More insideous example: Cached or saved references to a resource that is no
longer usable or is very sub-optimal. My worst experience; saved Macro
reference in a Word document family that pointed to a no longer existent
Netware share that had been replaced with a Windows Share of the same name
but with content in a different arrangement, partially. The delays &
timeouts! The weird error messages! The inconsistencies!

For the following –
THE MORE EXACT, COMPLETE, AND SPECIFIC THE SYMPTOMS COLLECTED THE BETTER!!!!

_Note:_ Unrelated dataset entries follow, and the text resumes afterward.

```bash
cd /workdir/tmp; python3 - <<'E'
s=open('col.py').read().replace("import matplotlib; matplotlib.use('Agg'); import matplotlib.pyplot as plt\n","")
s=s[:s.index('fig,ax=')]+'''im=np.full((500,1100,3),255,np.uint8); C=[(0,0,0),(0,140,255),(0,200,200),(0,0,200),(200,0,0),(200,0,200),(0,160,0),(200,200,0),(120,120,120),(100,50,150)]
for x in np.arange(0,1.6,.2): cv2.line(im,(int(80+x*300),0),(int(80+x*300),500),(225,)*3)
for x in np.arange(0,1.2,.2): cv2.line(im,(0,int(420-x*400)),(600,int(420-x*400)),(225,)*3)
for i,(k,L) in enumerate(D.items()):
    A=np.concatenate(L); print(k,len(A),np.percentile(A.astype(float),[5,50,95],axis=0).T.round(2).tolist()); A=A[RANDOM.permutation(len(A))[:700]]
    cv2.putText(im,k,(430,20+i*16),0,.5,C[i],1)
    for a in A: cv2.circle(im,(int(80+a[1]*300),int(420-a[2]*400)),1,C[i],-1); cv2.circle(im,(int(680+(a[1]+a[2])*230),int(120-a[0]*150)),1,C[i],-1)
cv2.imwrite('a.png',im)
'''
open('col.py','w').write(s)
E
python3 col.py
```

Some of this Microsoft network troubleshooters actually help solve. You
have to know enough facts to answer their questions well though.

Microsoft support can also usually run them down for me if all else fails.
It may not be fast! It may though be free if a patch fixes it.

The knowledge base has a lot of articles. Online search engines often give
better results. Google especially is often MUCH better at finding
appropriate Microsoft KB articles then TechNet or MSDN search is.

If anyone knows of a good central resource at Microsoft to use in these
cases I'd love to know about it though! (I have one, or maybe two ;-{ such
ongoing problems right now!)
 
G

Guest

Andy,

I'm having a pretty much identical problem. Our network is about 750
workstations, XP SP2, hardware well within specs. The problem is related to
either three of our file servers or the workstations accessing them (i.e. My
Documents). What we've seen is that if we access the servers either locally
or over rdp the problem goes away almost instantly. Right now I've got rdp
sessions running continually to three servers to keep the document
directories functioning.

The problem isn't affecting any of my other 75 servers. It seemed to start
around 2/25, a few days before you posted this, but we haven't been able to
find a patch that should be causing the problem. Any info you've got would
be greatly appreciated. I'll pass along anything I find.
 
G

Guest

Hi all,

Have you checked to make sure there isn't a user doing a backup to a server?

This has happened to a couple of clients.